HISTORY OF THE MARITIME ZONES UNDER INTERNATIONAL LAW
FROM THE CANNON SHOT RULE TO UNCLOS
For hundreds of years, the marine environment was free from regulation of fishing, shipping, and resource exploitation. Over time, coastal States (countries) had an increased interest in national security and the enforcement of laws to protect its commerce and marine resources. As a result, a balance was needed to maintain the freedom of navigation that many foreign maritime interests had relied upon. This need for balance is captured in the history of the law of the sea.
The birth of a nation’s authority to control its coastal waters has been traced back to the sixteenth century. In the seventeenth century, the father of international law and doctrine on the freedom of the seas, Grotius, recognized the existence of a nation’s jurisdiction over the coastal waters that could be effectively controlled from the land. The extent to which a nation could control its coastal waters was largely based on the reach of its cannons on the shore. Thus, the 3 nautical mile (nm) limit of the territorial sea resulted from what is often referred to as the “cannon shot” rule. In the U.S., the creation of a territorial sea and contiguous zone date back to as early as the late 1700s in response to issues of national security and law enforcement at coastal areas, including a 1793 diplomatic note sent from Thomas Jefferson and legislation passed by Congress in 1799 to allow the boarding of foreign flag vessels within 12 nm from the coast. This zone was known as “customs waters” and was later called the “Contiguous Zone.” By 1930 the proprietary rights of the coastal state over the resources of the territorial sea was well established, provided it did not interfere with a vessel’s right of innocent passage. In 1945, President Truman issued a proclamation asserting rights to explore and exploit the oil and gas resources of the continental shelf outside of the 3 nm territorial sea. In 1953, the U.S. Congress enacted legislation over the federal and state control of the continental shelf. In 1958, international conventions were concluded in Geneva on the territorial sea, contiguous zone and continental shelf. The concept of a fishery conservation zone was born in another Truman Proclamation but Congress did not enact laws regarding a 200 nm fishery conservation zone until 1976. This evolved into a zone whereby a coastal nation had exclusive control over all economic exploration and exploitation of the natural resources off its coast. By 1982, the custom of asserting a 12 nm territorial sea, 24 nm contiguous zone, and 200 nm EEZ was codified in the United Nations Convention on the Law of the Sea (UNCLOS).
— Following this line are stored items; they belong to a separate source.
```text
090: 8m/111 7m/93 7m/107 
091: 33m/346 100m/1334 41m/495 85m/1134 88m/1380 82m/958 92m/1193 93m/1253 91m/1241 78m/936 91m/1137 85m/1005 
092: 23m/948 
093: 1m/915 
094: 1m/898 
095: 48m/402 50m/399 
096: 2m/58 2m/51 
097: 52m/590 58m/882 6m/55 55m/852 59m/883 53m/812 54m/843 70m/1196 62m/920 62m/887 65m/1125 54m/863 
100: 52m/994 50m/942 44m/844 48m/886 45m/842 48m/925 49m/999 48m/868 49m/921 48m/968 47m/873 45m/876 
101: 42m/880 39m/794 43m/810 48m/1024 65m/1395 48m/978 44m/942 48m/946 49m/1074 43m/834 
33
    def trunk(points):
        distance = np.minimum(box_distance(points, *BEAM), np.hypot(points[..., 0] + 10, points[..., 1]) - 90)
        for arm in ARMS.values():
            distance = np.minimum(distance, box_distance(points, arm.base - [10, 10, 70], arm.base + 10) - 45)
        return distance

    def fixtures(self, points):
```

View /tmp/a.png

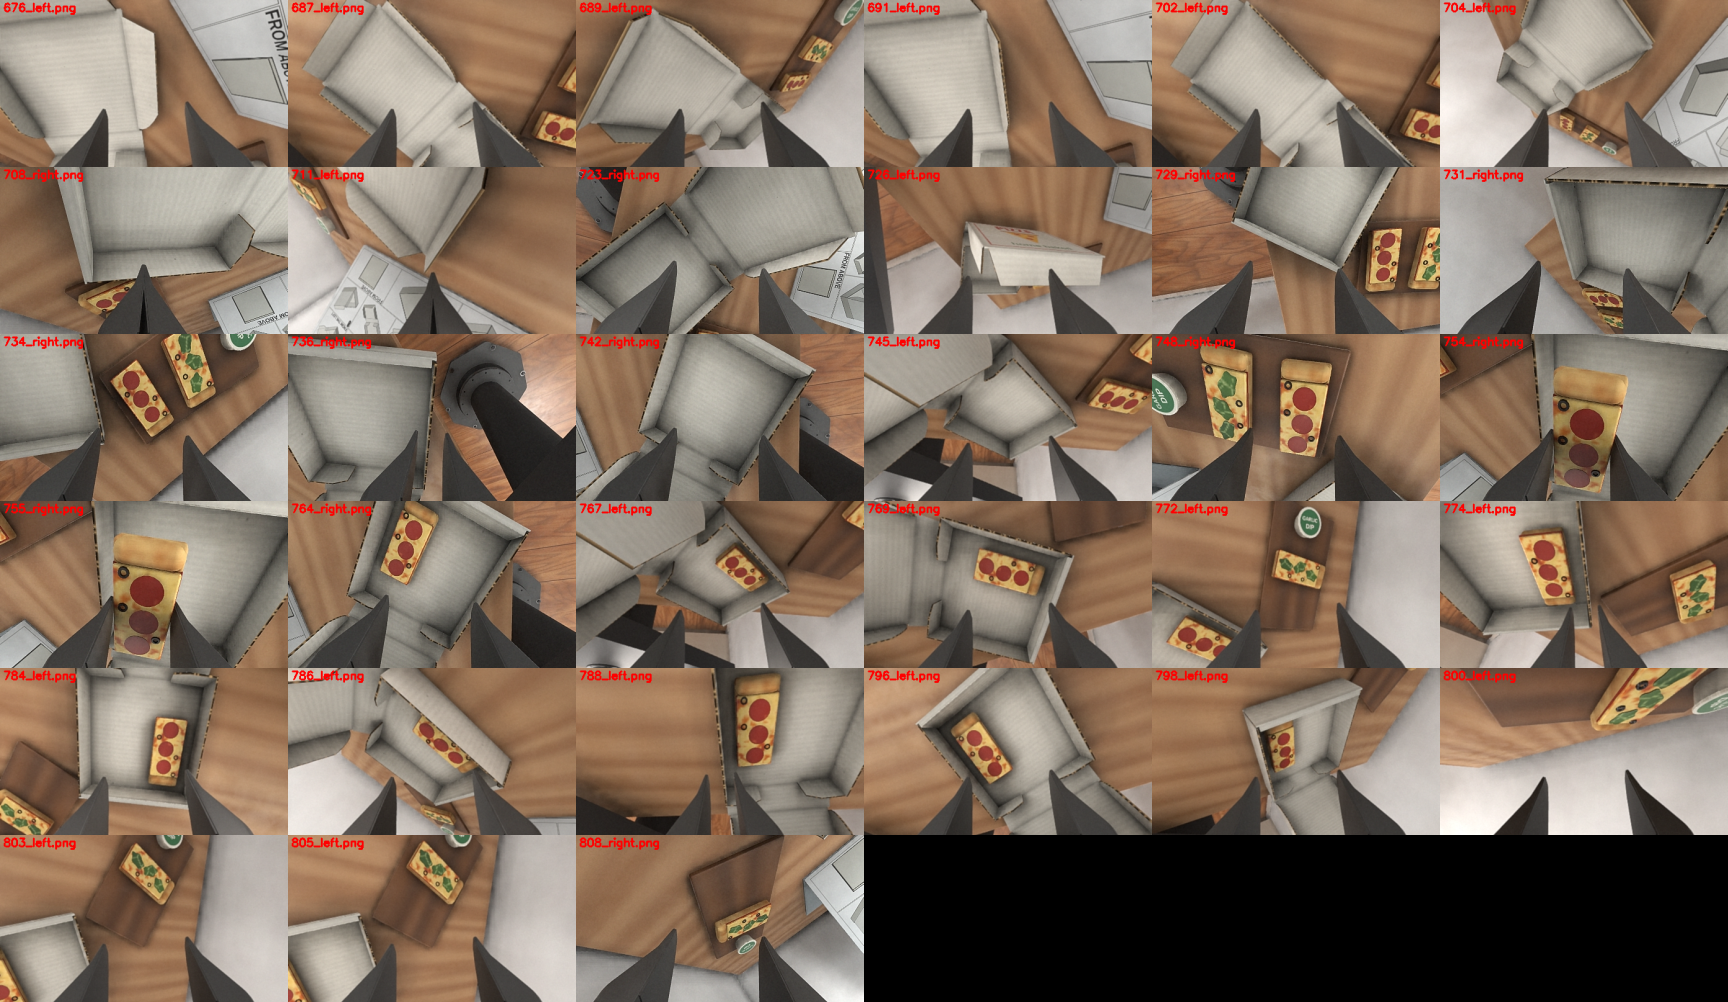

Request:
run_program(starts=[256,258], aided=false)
U.S. CONTROL IN MARITIME ZONES VS RIGHTS OF FOREIGN STATES
The U.S. proclaimed a 12 nm territorial sea in 1988, a 24 nm contiguous zone in 1999, and a 200 nm EEZ in 1983, consistent with customary international law as codified in UNCLOS. This customary law is a balanced compromise between a flag State’s interest in maritime shipping and a coastal State’s interest in protecting and managing its coastal waters. The U.S. sovereignty over its terrestrial lands extends to its internal waters and territorial sea, including the airspace above and the seabed below. Subject to ancient customs where nations should provide safe harbor to ships in danger or distress (force majure), the U.S. may restrict entry or travel through its internal waters. The U.S. may also prohibit the entry into portions of the territorial sea, provided there is still an area that allows for vessels to exercise their right of innocent passage through the territorial sea. “Passage” through the territorial sea must be continuous and expeditious, although that may include stopping and anchoring under certain circumstances. While warships are generally immune from laws and regulations, the U.S. has the right to require foreign warships comply with U.S. laws. If they don’t, the U.S. may order the foreign warship to leave its territorial sea.
The contiguous zone is a buffer to the territorial sea, and within it, the U.S. may exercise the control necessary to prevent infringement of its customs, fiscal, immigration or sanitary laws and regulation of territorial sea. In addition, the U.S. may regulate the removal of cultural heritage, including foreign flagged vessels and nationals in its contiguous zone. It overlaps the EEZ which extends from the territorial sea out to 200 nm. The U.S. does not exercise sovereignty in the contiguous zone or the EEZ. It does have exclusive sovereign rights and jurisdicton for exploration and exploitation of natural resources of the seabed, subsoil, water column, and air space in the EEZ.
All of these zones have a common point of reference from which they are measured: the baseline. The rules for determining the baseline under UNCLOS are substantively the same as those under the 1958 Convention, which the U.S. ratified in 1961. As a line that marks the inner limit of the territorial sea and the outer limit of internal waters, the baseline is comprised of the low water line on NOAA charts plus closing lines across legally-defined bays and rivers. The U.S. uses a normal baseline, as opposed to a straight baseline because of its interests in preserving the freedom of navigation. One of the most important facts for those relying on NOAA’s charts for the limits of these zones is that the baseline and all of the zones are ambulatory. They are subject to change due to accretion and erosion of the shore.